21 ans de bistronomie
En février 2000 il avait racheté un petit bistrot de la rue Marmontel pour y créer le Bélisaire. Il ‘n’avait pas encore 30 ans qu’il affichait déjà un CV des plus éloquents dans la sphère de la restauration gastronomique. Mais à l’instar de nombreux jeunes cuisiniers à l’époque, il a préféré bifurquer vers la bistronomie. « J’ai voulu y démocratiser la grande cuisine », explique-t-il. Il reconnait aussi que le ticket d’entrée pour créer un bistrot était à l’époque beaucoup moins élevé que celui d’un restaurant gastronomique. La création du Bélisaire représentait son seul moyen de s’établir. Cet établissement de 65 m2 accueille 45 places assises affiche souvent complet et bénéficie d’un ticket moyen qui oscille entre 45 € et 70 €. En 20 ans, le CA a progressé chaque année et même avant le mois de décembre dernier. l’établissement présentait des performances éloquentes. « Il y a dix ans, reconnait Matthieu Garrel, nous nous sommes interrogés sur l’opportunité d’évoluer vers la restauration gastronomique pour aller chercher une étoile. Mais comme notre modèle économique fonctionne très bien, j’ai renoncé. »
« C’est une motivation de tous les instants. »
Avec la proposition de prendre en main le 99 Hausmann, Matthieu Garrel a flairé une nouvelle occasion d’aller refaire un tour de chauffe sur la piste aux étoiles. Il bénéficie dans ce lieu d’une très luxueuse salle à manger et le ticket moyen qui s’établit entre 100 € à 155 € lui permet d’évoluer dnas le registre gastronomique. Il ne lui est pas interdit de rêver à terme à une étoile Michelin.
Né à Loudéac (Côtes d’Armor), il a passé une bonne partie de son enfance à s’entendre traiter de « bon à rien » avant d’intégrer un lycée hôtelier. « Je voulais devenir pâtisser pour faire plaisir aux gens et être apprécié en retour, raconte-t-il. Au lycée, j’ai eu la surprise d’entendre les professeurs me féliciter pour mon travail. Je me suit dit que j’avais enfin trouvé ma voie. « Pour son premier stage à la Victorine, à Fréhel, il intégre une équipe qui vise l’étoile. La gastronomie lui a alors paru comme une évidence. « J’ai pris ce chemin pour aller vers l’excellence, résume-t-il, c’est une motivation de tous les instants. » Son parcours est étonnant.
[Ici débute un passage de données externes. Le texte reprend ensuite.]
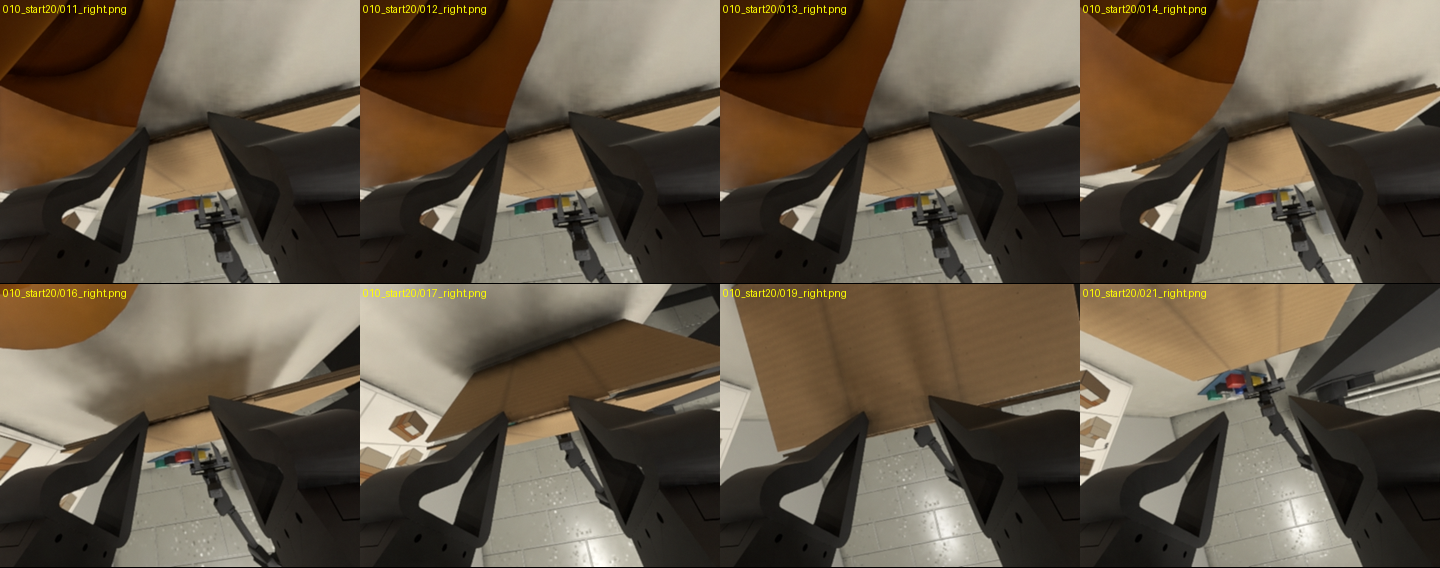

Pour parfaire son anglais, il entre au service de Marco Pierre White qui était alors un des chefs les plus en vue de Grande-Bretagne, puis effectue son service militaire à Tahiti sur le Jacques-Cartier, avant de travaillerpour deux grandes toques bretonnes de l’époque, Jacques Guillo et Jean-Pierre Crouzil. Ce dernier le recommande au Coq Héron, auprès de Gérard Besson, une légende de la cuisine classique devenu MOF à 28 anas. Ce chef avait dirigé les cuisines du Jamin avant Joël Robuchon. Le premier contact n’est pas concluant. Aussi, Matthieu Garrel repart vers d’autres horizons, notamment chez Potel & Chabot qui le font travatiller sur des réceptions en Russie. Mais au bout d’un an et demi, Gérard Besson le contacte et lui offre rapidement un poste de second avant de lui confier la conduite de ses activités de restauration sru les Yachts de Paris. Les deux hommes se sont finalement apprivoisés et s’apprécient. « J’ai décidé de voler de mes propres ailes lorsque les Yachts de Paris on été racheté par Sodexo, justifie Matthieu Garrel. Tout d’un coup, j’avais perdu l’indépendance que j’apprécie plus que tout. « Aujourd’hui, Matthieu Garrel retrouve certains matin Gérard Besson autour d’un café, au Bélisaire et on imagine que le chef breton devait être fier de montrer à son ancien patron les articles élogieux récemment écrits sur le 99 Haussmann.
www.hotelbowmannparis.com
Le Bélisaire : un petit bijou, ce bistrot caché au fond du 15e, dans son jus, avec un menu de déjeuner bon marché.
Mathieu Garrel a œuvré longtemps chez Gérard Besson un des meilleurs cuisiniers classique de Paris. C’est peut-être lui qui a le plus marqué son style, quand il sert un homard à la parisienne, l’os à moelle au foie gras, un cabillaud rôti sur sa peau ou un carré d’agneau aux pois chiches.
Ici, les prix sont doux, mais le savoir-faire du chef–patron est grand. Les habitués ne boivent parfois qu’un verre au comptoir, pendant que les clients plus discrets se retirent dans la petite arrière-salle. Lièvre à la Royale en saison.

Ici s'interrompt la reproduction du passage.